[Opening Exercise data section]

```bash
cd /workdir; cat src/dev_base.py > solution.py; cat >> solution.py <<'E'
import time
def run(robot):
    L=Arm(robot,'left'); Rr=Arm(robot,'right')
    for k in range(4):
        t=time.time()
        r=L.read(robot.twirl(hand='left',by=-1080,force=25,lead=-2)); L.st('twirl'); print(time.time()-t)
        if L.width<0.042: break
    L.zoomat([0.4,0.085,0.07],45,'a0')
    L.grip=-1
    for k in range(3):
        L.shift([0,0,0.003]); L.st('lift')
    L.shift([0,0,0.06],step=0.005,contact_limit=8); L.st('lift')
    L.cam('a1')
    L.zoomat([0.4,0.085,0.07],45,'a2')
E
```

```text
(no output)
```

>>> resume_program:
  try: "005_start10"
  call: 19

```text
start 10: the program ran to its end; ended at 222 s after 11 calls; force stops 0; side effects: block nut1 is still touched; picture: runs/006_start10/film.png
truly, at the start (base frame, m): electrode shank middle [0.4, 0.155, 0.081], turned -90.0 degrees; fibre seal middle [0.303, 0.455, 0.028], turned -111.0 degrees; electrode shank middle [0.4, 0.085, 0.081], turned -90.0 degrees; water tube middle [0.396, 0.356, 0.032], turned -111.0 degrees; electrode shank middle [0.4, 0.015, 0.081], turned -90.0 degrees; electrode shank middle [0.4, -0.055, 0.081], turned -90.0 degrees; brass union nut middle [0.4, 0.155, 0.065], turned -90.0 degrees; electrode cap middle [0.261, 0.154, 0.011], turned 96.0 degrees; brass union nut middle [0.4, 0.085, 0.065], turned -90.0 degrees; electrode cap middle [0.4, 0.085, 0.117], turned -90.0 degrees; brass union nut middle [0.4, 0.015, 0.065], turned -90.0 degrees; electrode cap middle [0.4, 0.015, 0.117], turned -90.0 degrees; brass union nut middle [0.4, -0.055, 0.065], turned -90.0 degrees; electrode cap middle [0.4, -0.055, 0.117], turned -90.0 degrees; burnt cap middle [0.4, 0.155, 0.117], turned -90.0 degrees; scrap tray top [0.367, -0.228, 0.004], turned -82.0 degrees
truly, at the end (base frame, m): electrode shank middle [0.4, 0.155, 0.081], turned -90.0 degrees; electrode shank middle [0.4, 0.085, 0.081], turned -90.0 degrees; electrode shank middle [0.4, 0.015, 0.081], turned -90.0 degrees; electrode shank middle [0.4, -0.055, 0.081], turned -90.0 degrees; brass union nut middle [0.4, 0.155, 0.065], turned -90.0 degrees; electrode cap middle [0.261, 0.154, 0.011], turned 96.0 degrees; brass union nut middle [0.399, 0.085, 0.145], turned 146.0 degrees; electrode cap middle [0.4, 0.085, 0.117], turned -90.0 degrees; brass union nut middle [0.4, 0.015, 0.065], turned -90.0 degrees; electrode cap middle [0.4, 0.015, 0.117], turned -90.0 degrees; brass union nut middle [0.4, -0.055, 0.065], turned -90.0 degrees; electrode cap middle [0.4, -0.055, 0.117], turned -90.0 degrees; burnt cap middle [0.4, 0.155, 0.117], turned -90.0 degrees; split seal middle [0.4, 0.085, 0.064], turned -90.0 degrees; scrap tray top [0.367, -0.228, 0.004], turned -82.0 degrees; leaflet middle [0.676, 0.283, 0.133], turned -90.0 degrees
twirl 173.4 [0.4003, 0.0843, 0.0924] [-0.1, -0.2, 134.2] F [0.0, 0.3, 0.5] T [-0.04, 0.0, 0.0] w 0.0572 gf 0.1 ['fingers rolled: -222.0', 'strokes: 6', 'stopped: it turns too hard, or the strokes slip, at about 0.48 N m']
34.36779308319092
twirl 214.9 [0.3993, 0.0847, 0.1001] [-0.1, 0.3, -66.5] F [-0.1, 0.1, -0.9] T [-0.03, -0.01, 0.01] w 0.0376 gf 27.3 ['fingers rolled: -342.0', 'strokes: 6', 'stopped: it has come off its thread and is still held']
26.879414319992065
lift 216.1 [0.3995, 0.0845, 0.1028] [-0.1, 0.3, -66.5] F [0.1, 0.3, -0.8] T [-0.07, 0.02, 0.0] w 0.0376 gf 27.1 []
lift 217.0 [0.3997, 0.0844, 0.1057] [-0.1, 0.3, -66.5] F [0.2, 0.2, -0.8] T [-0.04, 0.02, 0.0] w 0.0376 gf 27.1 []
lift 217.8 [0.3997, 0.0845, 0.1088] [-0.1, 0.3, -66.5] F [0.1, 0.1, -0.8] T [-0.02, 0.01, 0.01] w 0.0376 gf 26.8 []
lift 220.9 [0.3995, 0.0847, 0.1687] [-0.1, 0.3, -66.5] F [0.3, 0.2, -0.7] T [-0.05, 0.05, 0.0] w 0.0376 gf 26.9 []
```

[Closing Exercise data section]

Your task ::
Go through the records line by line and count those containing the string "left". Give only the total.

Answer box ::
2